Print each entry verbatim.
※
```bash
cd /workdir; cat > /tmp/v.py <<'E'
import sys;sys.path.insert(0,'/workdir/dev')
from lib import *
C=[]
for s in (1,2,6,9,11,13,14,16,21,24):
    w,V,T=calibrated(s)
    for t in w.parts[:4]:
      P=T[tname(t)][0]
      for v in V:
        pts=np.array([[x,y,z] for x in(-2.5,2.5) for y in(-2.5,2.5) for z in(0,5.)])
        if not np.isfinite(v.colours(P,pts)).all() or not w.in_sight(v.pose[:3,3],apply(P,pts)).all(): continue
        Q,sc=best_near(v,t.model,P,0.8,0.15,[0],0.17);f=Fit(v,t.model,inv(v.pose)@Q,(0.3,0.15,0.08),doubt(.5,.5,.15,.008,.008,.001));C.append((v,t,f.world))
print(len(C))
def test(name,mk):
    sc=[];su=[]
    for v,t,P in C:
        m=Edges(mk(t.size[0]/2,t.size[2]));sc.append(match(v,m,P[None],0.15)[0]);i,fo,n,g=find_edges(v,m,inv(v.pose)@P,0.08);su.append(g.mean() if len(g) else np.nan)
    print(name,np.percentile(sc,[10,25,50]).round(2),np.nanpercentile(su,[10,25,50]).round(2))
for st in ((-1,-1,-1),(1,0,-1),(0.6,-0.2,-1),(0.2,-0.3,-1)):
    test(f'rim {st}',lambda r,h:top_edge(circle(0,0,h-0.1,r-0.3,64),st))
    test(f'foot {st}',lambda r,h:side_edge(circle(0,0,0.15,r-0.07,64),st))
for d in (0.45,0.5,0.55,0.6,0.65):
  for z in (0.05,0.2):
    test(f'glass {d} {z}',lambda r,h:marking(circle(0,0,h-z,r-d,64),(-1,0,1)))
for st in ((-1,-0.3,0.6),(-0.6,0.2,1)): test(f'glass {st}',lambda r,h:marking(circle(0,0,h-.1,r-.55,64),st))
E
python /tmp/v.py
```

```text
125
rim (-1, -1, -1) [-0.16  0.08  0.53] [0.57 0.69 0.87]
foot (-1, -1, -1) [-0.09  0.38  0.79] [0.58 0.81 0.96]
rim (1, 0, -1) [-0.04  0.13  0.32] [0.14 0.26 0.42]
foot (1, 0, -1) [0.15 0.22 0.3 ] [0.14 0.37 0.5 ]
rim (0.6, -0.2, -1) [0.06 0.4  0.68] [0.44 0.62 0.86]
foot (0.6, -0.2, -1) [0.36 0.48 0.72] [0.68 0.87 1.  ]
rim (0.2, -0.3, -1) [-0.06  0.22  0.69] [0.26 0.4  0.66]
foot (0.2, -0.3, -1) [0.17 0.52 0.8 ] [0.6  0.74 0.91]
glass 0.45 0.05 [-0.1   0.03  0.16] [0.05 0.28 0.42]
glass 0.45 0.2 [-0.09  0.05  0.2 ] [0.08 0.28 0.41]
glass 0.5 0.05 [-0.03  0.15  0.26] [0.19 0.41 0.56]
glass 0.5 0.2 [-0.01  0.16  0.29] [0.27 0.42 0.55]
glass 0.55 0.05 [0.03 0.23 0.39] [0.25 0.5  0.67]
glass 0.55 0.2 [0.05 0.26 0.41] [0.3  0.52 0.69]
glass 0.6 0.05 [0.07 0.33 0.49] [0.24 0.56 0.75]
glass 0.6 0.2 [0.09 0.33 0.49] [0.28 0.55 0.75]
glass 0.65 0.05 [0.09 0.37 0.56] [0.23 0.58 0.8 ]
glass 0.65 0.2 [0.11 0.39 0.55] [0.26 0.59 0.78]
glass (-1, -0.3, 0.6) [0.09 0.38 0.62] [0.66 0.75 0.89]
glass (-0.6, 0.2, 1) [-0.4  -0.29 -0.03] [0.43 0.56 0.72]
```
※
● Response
```bash
cd /workdir; cat > /tmp/v.py <<'E'
import sys;sys.path.insert(0,'/workdir/dev')
from lib import *
C=[]
for s in (1,2,6,9,11,13,14,16,21,24):
    w,V,T=calibrated(s)
    for t in w.parts[:4]:
      P=T[tname(t)][0]
      for v in V:
        pts=np.array([[x,y,z] for x in(-2.5,2.5) for y in(-2.5,2.5) for z in(0,5.)])
        if not np.isfinite(v.colours(P,pts)).all() or not w.in_sight(v.pose[:3,3],apply(P,pts)).all(): continue
        Q,sc=best_near(v,t.model,P,0.8,0.15,[0],0.17);f=Fit(v,t.model,inv(v.pose)@Q,(0.3,0.15,0.08),doubt(.5,.5,.15,.008,.008,.001));C.append((v,t,f.world))
print(len(C))
def test(name,mk):
    sc=[];su=[]
    for v,t,P in C:
        m=Edges(mk(t.size[0]/2,t.size[2]));sc.append(match(v,m,P[None],0.15)[0]);i,fo,n,g=find_edges(v,m,inv(v.pose)@P,0.08);su.append(g.mean() if len(g) else np.nan)
    print(name,np.percentile(sc,[10,25,50]).round(2),np.nanpercentile(su,[10,25,50]).round(2))
for st in ((-1,-1,-1),(1,0,-1),(0.6,-0.2,-1),(0.2,-0.3,-1)):
    test(f'rim {st}',lambda r,h:top_edge(circle(0,0,h-0.1,r-0.3,64),st))
    test(f'foot {st}',lambda r,h:side_edge(circle(0,0,0.15,r-0.07,64),st))
for d in (0.45,0.5,0.55,0.6,0.65):
  for z in (0.05,0.2):
    test(f'glass {d} {z}',lambda r,h:marking(circle(0,0,h-z,r-d,64),(-1,0,1)))
for st in ((-1,-0.3,0.6),(-0.6,0.2,1)): test(f'glass {st}',lambda r,h:marking(circle(0,0,h-.1,r-.55,64),st))
E
python /tmp/v.py
```

```text
125
rim (-1, -1, -1) [-0.16  0.08  0.53] [0.57 0.69 0.87]
foot (-1, -1, -1) [-0.09  0.38  0.79] [0.58 0.81 0.96]
rim (1, 0, -1) [-0.04  0.13  0.32] [0.14 0.26 0.42]
foot (1, 0, -1) [0.15 0.22 0.3 ] [0.14 0.37 0.5 ]
rim (0.6, -0.2, -1) [0.06 0.4  0.68] [0.44 0.62 0.86]
foot (0.6, -0.2, -1) [0.36 0.48 0.72] [0.68 0.87 1.  ]
rim (0.2, -0.3, -1) [-0.06  0.22  0.69] [0.26 0.4  0.66]
foot (0.2, -0.3, -1) [0.17 0.52 0.8 ] [0.6  0.74 0.91]
glass 0.45 0.05 [-0.1   0.03  0.16] [0.05 0.28 0.42]
glass 0.45 0.2 [-0.09  0.05  0.2 ] [0.08 0.28 0.41]
glass 0.5 0.05 [-0.03  0.15  0.26] [0.19 0.41 0.56]
glass 0.5 0.2 [-0.01  0.16  0.29] [0.27 0.42 0.55]
glass 0.55 0.05 [0.03 0.23 0.39] [0.25 0.5  0.67]
glass 0.55 0.2 [0.05 0.26 0.41] [0.3  0.52 0.69]
glass 0.6 0.05 [0.07 0.33 0.49] [0.24 0.56 0.75]
glass 0.6 0.2 [0.09 0.33 0.49] [0.28 0.55 0.75]
glass 0.65 0.05 [0.09 0.37 0.56] [0.23 0.58 0.8 ]
glass 0.65 0.2 [0.11 0.39 0.55] [0.26 0.59 0.78]
glass (-1, -0.3, 0.6) [0.09 0.38 0.62] [0.66 0.75 0.89]
glass (-0.6, 0.2, 1) [-0.4  -0.29 -0.03] [0.43 0.56 0.72]
```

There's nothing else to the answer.